While scores of white Americans looked to farming {short description of image}
and ranching as a means to prosperity, many African-Americans sought their fortunes in the towns and cities of the West. By 1890, with the exception of Texas, in the most populous Western states, the majority of black residents lived in urban areas. By 1910, the combined black population of the five largest Western cities -San Francisco, Los Angeles, Seattle, Denver, and Portland -totaled only 18,008, slightly more than one-fifth the number of African-Americans in Washington,D.C., home to the nation's largest black community at that time. Yet small numbers did not prevent black Westerners from organizing a rich social and cultural life, or from battling racial injustice. As early as 1862, the San Francisco Pacific Appeal called on its readers to create political, religious, and moral organizations "wherever there are half a dozen Colored people." They responded by building churches, organizing women's clubs and literary societies, and founding newspapers and civil rights groups.
Denver was a hub for such initiative. In its early days the city saw many a gun fight -including one in 1864, when the famous black Mountain Man James Beckwourth killed William Paine, an African-American who had terrorized local residents -but by the 1870s the city had attracted a sizable black middle class, including a number of physicians and lawyers.
The Bonita Silver and Gold Mining Company,founded in 1896,was run by two African-American women, the president,Mary E.Phelps, and the secretary, Mrs.L.K.Daniels.
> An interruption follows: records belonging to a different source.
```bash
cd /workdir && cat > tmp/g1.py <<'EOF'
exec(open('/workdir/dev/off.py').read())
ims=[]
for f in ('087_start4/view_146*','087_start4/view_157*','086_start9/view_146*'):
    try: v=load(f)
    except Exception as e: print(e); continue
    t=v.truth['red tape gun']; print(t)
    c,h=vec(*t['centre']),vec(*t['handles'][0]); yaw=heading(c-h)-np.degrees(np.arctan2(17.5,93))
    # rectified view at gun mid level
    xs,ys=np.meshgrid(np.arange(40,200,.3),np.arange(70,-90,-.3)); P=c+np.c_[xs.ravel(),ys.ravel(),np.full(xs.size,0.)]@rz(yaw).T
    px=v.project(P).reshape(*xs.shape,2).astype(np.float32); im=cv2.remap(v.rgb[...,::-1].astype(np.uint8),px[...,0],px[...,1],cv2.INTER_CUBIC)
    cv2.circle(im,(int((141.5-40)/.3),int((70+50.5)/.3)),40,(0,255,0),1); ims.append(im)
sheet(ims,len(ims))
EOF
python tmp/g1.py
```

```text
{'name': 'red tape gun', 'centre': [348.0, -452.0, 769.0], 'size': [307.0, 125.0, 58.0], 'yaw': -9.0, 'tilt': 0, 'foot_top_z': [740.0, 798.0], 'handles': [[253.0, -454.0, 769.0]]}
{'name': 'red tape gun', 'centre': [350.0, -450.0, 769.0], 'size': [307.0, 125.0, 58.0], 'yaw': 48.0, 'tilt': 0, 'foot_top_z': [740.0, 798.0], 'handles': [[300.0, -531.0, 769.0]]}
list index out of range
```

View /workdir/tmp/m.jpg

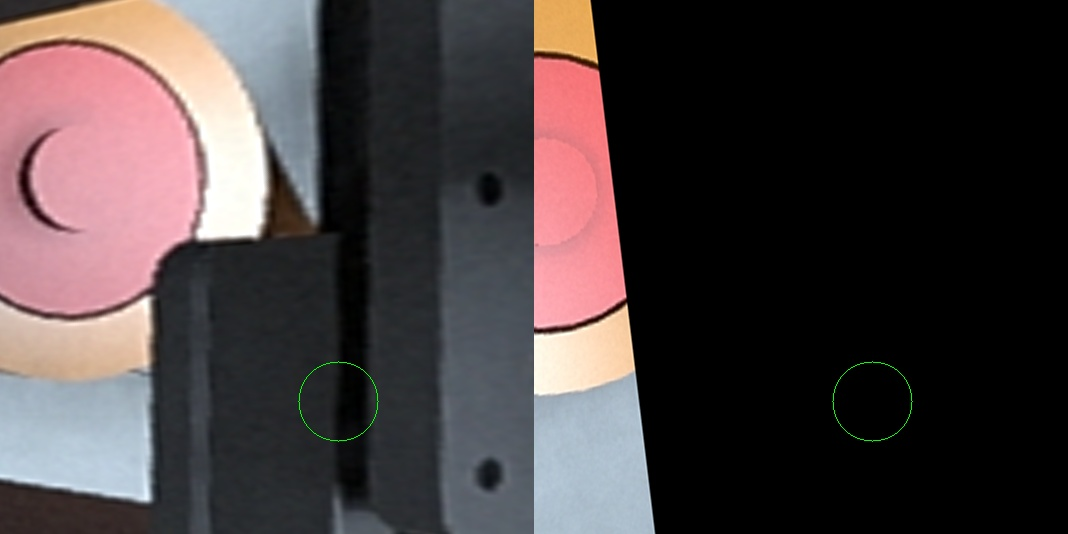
Sarah Breedlove, an enterprising former Louisianian, arrived and married a local newspaper reporter, Charles J.Walker. As Madame C.J. Walker, she marketed haircare products door to door; then,in 1907, she opened a business and factory in Denver while promoting her "Walker System" throughout the East. Madame Walker became the most successful African-American cosmetics manufacturer of the early twentieth century.